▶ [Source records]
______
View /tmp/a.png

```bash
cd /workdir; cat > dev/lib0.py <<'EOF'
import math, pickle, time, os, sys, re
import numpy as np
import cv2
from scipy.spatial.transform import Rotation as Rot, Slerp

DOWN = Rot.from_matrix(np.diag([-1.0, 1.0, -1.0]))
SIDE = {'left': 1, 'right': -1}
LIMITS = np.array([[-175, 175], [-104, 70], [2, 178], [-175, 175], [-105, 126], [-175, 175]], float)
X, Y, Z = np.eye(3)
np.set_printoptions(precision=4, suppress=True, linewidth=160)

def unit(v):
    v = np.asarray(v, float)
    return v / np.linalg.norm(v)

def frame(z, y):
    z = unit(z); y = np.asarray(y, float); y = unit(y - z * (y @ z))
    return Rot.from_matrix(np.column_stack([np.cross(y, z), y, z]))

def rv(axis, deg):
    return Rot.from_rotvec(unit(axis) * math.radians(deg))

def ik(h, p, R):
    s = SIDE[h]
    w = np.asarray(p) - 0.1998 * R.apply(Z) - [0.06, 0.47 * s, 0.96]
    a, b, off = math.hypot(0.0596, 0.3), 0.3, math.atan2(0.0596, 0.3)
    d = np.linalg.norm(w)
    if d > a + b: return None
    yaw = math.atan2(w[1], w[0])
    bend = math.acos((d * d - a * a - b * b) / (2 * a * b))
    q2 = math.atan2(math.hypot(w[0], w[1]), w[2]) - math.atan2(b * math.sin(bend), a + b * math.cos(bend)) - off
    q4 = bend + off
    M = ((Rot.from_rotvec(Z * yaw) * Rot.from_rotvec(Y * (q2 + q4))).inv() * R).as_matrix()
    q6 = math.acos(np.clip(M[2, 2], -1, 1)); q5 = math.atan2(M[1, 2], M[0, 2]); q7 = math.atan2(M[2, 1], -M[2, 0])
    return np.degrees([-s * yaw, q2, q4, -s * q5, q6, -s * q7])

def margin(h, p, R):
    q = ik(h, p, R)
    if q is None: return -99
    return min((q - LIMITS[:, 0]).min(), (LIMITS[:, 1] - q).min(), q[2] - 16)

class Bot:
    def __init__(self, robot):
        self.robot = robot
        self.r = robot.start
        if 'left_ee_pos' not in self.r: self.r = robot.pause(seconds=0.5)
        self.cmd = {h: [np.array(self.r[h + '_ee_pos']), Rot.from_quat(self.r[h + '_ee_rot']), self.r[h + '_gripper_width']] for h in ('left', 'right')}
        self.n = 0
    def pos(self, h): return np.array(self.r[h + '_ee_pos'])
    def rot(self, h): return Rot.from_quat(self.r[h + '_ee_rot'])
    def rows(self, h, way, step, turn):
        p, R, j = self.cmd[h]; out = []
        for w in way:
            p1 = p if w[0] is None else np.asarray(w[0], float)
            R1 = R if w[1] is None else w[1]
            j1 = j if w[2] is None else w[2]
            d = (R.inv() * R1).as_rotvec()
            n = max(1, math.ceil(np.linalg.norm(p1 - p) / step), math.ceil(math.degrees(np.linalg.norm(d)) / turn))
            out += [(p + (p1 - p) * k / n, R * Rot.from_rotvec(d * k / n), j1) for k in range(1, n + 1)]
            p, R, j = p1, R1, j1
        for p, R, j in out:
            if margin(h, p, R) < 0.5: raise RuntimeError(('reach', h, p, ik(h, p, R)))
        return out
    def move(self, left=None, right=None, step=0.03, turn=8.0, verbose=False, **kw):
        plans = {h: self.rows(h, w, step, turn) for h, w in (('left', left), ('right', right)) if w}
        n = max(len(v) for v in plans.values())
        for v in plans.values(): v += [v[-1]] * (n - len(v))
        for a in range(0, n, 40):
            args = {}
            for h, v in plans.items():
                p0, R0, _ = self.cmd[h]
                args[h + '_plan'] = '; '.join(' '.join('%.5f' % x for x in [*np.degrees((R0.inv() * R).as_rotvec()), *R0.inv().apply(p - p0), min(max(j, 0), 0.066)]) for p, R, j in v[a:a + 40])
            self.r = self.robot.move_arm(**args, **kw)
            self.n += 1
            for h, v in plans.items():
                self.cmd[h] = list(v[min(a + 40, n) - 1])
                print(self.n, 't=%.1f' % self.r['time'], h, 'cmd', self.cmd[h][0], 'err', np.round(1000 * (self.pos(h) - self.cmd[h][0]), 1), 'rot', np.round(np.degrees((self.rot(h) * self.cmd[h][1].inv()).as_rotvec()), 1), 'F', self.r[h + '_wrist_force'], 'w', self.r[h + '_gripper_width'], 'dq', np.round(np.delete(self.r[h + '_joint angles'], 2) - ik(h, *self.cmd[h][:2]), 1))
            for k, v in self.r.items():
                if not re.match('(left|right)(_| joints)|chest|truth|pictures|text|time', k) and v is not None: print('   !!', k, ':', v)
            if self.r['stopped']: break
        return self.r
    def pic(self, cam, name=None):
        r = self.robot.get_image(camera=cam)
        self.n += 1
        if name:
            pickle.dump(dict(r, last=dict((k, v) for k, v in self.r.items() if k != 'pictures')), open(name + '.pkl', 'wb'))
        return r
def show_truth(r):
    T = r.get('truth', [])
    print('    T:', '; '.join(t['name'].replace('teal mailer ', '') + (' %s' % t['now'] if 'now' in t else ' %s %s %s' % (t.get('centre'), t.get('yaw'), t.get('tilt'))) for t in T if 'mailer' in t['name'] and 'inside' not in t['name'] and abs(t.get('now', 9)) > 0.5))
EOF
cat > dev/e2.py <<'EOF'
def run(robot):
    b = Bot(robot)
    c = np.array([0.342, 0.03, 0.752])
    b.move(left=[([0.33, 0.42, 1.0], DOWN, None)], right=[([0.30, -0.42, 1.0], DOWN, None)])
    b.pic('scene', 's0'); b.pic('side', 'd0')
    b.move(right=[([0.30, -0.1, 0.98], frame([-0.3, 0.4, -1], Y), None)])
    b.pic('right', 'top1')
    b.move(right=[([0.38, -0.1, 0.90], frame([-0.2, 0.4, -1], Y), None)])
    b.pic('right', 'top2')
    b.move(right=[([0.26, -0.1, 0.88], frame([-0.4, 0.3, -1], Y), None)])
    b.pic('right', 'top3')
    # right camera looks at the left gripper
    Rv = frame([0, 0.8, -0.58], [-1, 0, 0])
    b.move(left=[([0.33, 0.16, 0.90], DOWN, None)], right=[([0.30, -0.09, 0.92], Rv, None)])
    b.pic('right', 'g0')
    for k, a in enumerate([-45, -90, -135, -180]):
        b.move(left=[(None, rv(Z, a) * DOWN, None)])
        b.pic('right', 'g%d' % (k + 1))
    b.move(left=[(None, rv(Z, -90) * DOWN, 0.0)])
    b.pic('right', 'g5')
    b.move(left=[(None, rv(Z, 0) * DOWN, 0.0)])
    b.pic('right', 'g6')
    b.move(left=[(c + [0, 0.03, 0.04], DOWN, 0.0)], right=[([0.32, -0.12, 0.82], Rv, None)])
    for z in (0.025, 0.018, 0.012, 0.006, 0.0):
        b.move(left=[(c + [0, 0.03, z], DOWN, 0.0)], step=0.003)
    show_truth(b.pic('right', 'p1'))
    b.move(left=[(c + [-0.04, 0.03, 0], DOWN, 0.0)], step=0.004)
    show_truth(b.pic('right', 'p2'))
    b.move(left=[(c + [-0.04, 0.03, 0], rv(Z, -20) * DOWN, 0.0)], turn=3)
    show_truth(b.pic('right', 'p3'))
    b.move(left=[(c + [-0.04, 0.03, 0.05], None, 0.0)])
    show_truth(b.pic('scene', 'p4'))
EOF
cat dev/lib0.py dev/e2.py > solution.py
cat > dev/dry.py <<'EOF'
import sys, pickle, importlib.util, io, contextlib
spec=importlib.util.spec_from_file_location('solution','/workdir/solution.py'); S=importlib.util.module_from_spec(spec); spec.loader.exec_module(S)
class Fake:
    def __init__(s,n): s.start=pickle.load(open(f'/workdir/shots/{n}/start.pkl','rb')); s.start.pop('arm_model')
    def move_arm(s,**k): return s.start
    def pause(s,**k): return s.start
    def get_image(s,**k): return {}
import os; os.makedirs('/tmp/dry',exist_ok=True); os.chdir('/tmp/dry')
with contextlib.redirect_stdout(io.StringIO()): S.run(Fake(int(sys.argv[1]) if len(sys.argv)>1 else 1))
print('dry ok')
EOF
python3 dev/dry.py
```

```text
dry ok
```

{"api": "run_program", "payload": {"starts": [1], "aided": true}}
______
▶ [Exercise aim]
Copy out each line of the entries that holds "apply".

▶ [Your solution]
    w = np.asarray(p) - 0.1998 * R.apply(Z) - [0.06, 0.47 * s, 0.96]
                args[h + '_plan'] = '; '.join(' '.join('%.5f' % x for x in [*np.degrees((R0.inv() * R).as_rotvec()), *R0.inv().apply(p - p0), min(max(j, 0), 0.066)]) for p, R, j in v[a:a + 40])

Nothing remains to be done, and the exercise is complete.